Spilling The Tea

By: Charlotte Fulton

Motorists driving along Browns Ferry Street on a recent Saturday afternoon may have wondered if they’d entered a time warp as they watched scores of people flocking into the Pincham-Lincoln Center sporting fashions of yesteryear, Sunday finery of decades past – the women in floral dresses, fascinators or cloche hats and gloves, the men in bowties and fedoras. The 1930s and 1940s fashions were in tribute to Dr. Charles Eric Lincoln, a 1941 graduate of Trinity School who was recently elected posthumously to the Alabama Writers Hall of Fame.

Approximately 100 guests attended Spilling the Tea, an event sponsored by Athens Limestone Community Association in celebration of Lincoln, who would go on to earn degrees from LeMoyne, Fisk, University of Chicago, and Boston University; teach at Clark-Atlanta, Fisk, and Duke; and lecture or act as visiting professor at institutions as far-flung as Ghana University. He authored or co-authored 22 books, including sociological and scholarly works widely known and respected, especially among seminary students.
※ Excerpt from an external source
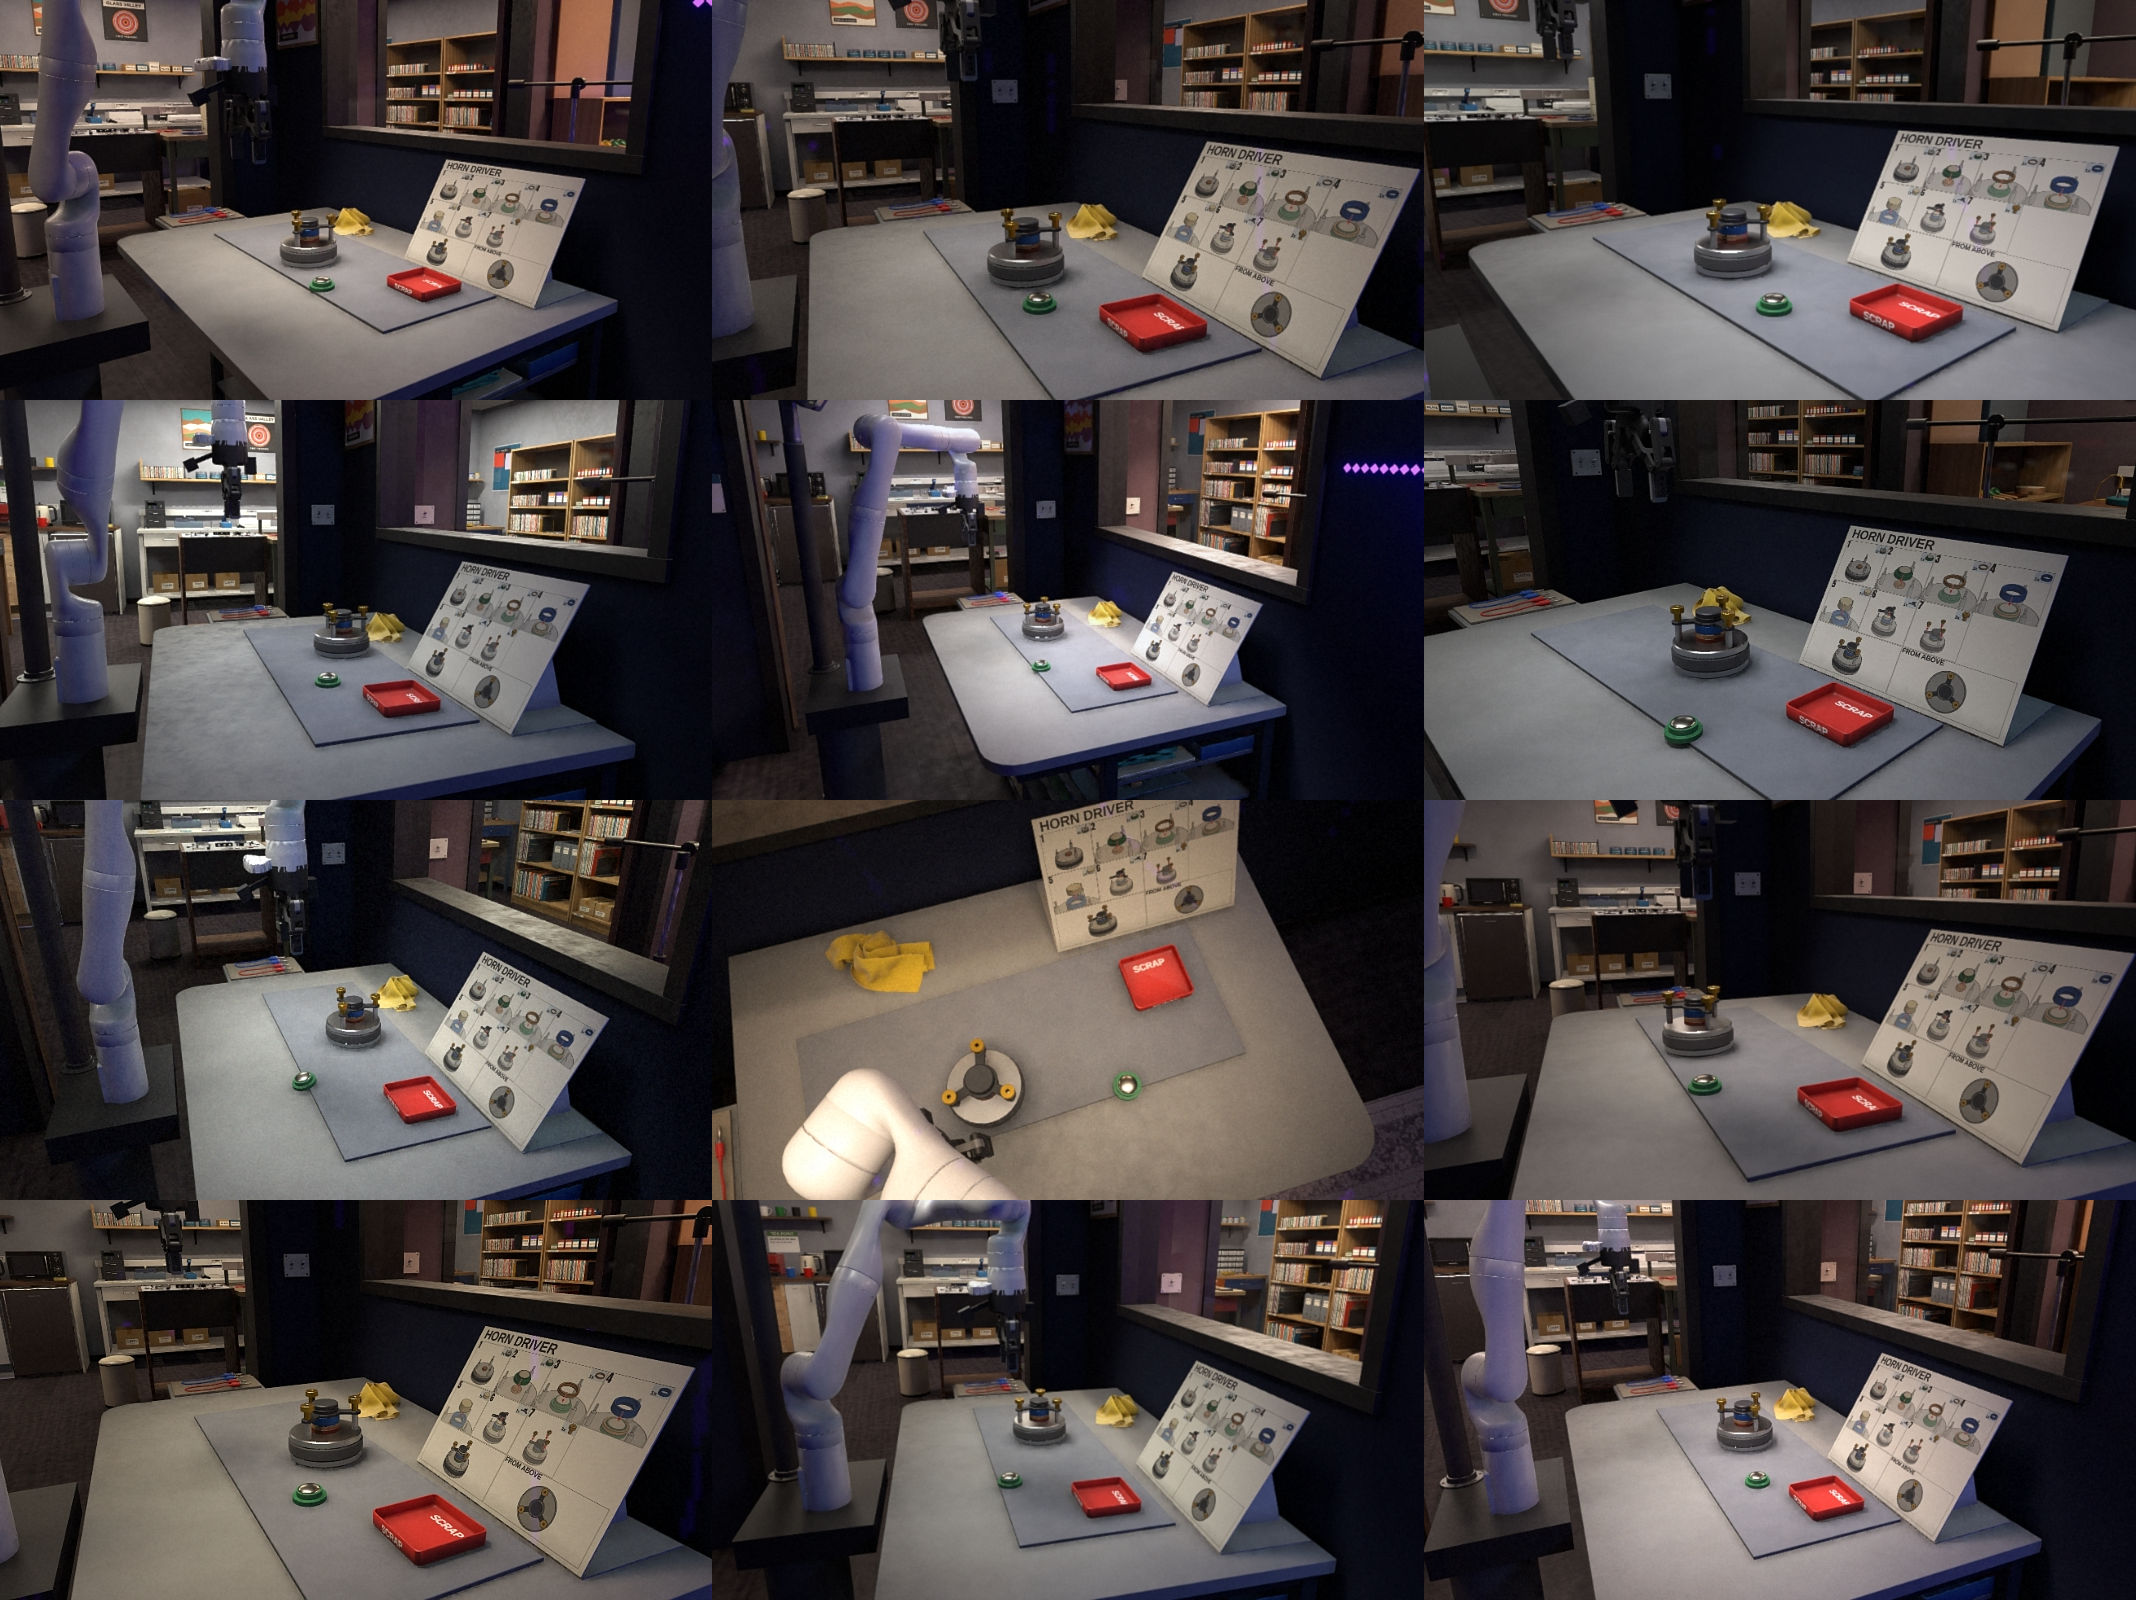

His works also include one book of poetry, This Road Since Freedom, and one novel, The Avenue, Clayton City, which is set in a small southern town very similar to Athens.

The site of the celebration held special significance. Pincham-Lincoln Center is named for Dr. Lincoln and a fellow Trinity graduate and lifelong friend, Judge R. Eugene Pincham, for their continuing loyalty and generosity toward their alma mater, and to ALCA, which seeks to preserve the history of Trinity which, from 1865 to 1965, was the only school in Limestone County where African Americans could earn a high school diploma. The school closed in 1970 due to desegregation. The Center is located on the former site of Trinity School and, prior to that, of Fort Henderson, constructed and defended by former slaves and some of the country’s first U.S. Colored Troops.

The Pincham-Lincoln Center is also just a few yards away from the home of Less and Mattie Lincoln, the grandparents who reared Dr. Lincoln, and a short distance from Valley View United Methodist Church where the Lincolns worshipped.

Judge Pincham’s daughter, Dr. Andrea Benton, and her husband attended from Birmingham, and came forward to make another generous donation and to express her fond memories of spending time in Athens with her paternal grandmother, Hazel Caldwell.

Four speakers talked of Dr. Lincoln’s life and legacy:

Pastor Eugene English described Dr. Lincoln’s childhood and youth, how affirmations from family and church and school were salve for the scars inflicted by growing up in the Jim Crow south. Pastor Ernest Williams talked about the decades Lincoln spent in the classroom, first as a student and later, as a teacher, culminating in his retirement from Duke University as head of the Department of Religion and Culture.

Pastor Barbara Clemons talked about the impact Lincoln had, and continues to have, on lives around the world – from seminarians to readers of his books to the people of his hometown. She ended with a bit of advice for each of us to, like Lincoln, never forget our roots, no matter how far we have risen in the world.

Pastor Jerome Malone spoke of Lincoln’s accomplishments as a composer of poetry and of hymns, one of which is published in the United Methodist hymnal.

Providing inspiration and levity were the Spilling the Tea Ladies – Cynthia Hines, Mary Freeman, Angela Hughes, and Renee Cain – under the direction of Jerome Malone.

Cecelia Malone, a 16-year-old student at Renaissance School in Athens, recited her original poem paying tribute to Trinity founder Mary Fletcher Wells and acknowledging the far-reaching influence of the school and its graduates.

Spilling the Tea was conceived by ALCA treasurer Carolyn Williams, and planned by Williams, Della Darby, Charlotte Fulton, and Pastors Malone and English.